The nominating and corporate governance committee advises the Board in relation to its responsibilities and shall prepare resolutions of the Board in relation thereto. The nominating and corporate governance committee is also responsible for overseeing the selection of persons to be nominated to serve on the Board and shaping our corporate governance. The nominating and corporate governance committee will consider persons identified by its members, management, shareholders and others. the Board adopted a nominating and corporate governance committee charter which details the principal functions of the nominating and corporate governance committee, including, among other things:
• | developing and recommending to the Board a set of corporate governance guidelines; |
• | assessing the functioning of individual directors of the Board and making recommendations for appointments and reappointments to the Board and the committees of the Board; |
• | supervising the policy of the Board on the selection criteria and appointment procedures for senior management; |
• | participating in our succession planning for the Chair of the Board and Chief Executive Officer and other executive officers, including an emergency succession plan for the Chair of the Board and Chief Executive Officer; and |
• | making recommendations to the Board regarding other company governance matters. |
Duties of Board Members and Conflicts of Interest
The Board is entrusted with the management of our Company and, for such purpose, has all the powers within the limits of the law that are not granted by our Articles of Association to others. We have a one-tier board, consisting of one or more executive directors and one or more non-executive directors.

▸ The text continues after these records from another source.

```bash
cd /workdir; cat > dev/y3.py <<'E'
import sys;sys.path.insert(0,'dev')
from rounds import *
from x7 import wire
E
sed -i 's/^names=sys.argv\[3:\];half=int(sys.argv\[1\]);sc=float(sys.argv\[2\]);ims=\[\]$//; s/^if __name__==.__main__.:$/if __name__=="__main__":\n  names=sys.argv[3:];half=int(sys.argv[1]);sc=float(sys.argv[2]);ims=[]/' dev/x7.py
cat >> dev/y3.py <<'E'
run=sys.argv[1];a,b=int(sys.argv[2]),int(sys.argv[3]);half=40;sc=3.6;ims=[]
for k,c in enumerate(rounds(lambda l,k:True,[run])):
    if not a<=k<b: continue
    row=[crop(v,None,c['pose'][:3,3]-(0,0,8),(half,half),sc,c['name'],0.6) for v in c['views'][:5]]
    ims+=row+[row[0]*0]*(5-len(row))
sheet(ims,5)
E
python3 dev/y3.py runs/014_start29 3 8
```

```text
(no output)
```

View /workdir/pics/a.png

The executive directors are primarily responsible for all of our day-to-day operations. The non-executive directors supervise (i) the executive directors’ policy and performance of duties and (ii) our general affairs and its business, and render advice and direction to the executive directors. The executive directors shall timely provide the non-executive directors with the information they need to carry out their duties. The directors furthermore perform any duties allocated to them under or pursuant to the law or Articles of Association. Each director has a duty to our Company to properly perform its duties. In the performance of their tasks, the directors shall be guided by the interests of our Company and the enterprise connected with it. Under Dutch law, the interests of our Company and the enterprise connected with it extend to the interests of all stakeholders, such as shareholders, creditors, employees, customers and suppliers.

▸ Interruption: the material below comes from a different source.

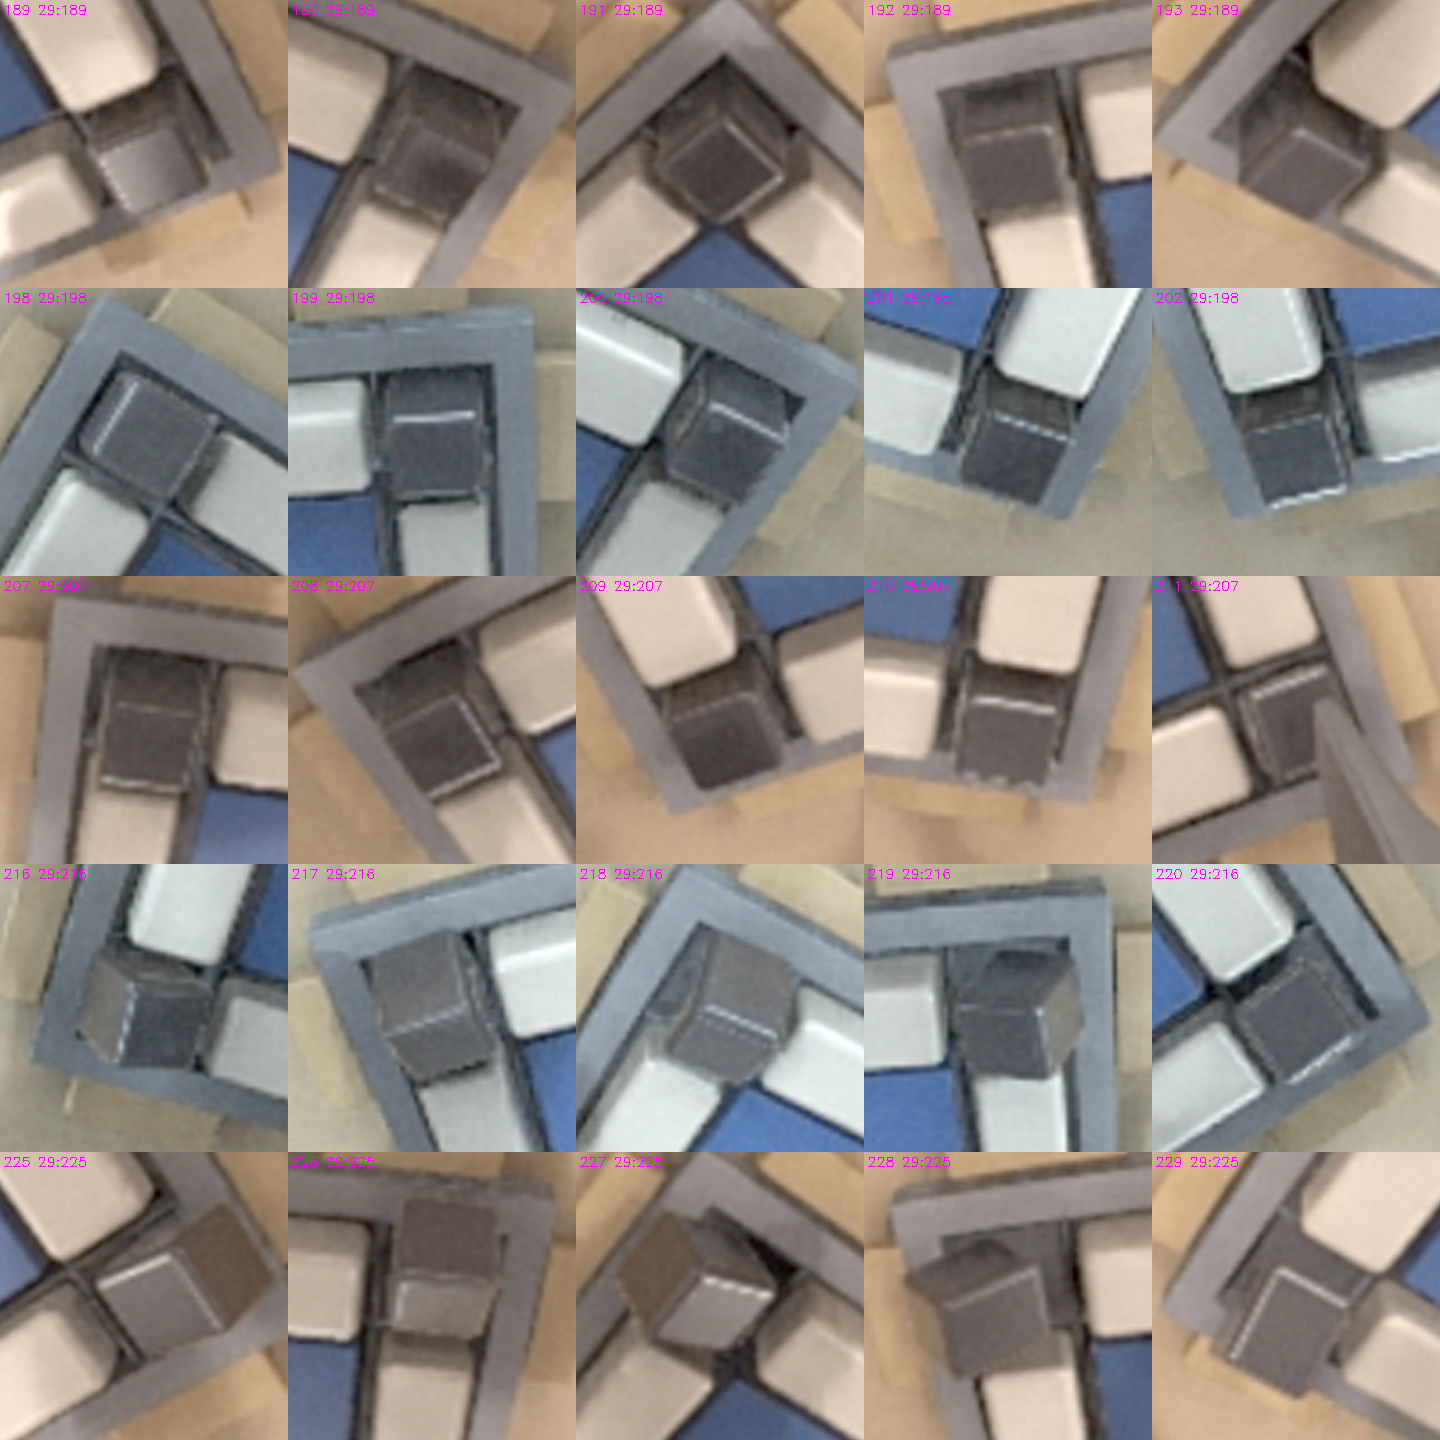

Pursuant to our Articles of Association and the regulations of the Board (the “Board Regulations”), a Director shall not participate in the discussions and/or decision-making process on a subject or transaction in relation to which he/she has a direct or indirect personal conflict of interest with our Company within the meaning of Article 13.2 of the Board Regulations or Section 2:140 paragraph 5 DCC (“Conflict of Interest”). Such transaction must be concluded on terms which are customary in the market concerned and be approved by the Board.
During the year ended December 31, 2022, there were no transactions where there was a Conflict of Interest.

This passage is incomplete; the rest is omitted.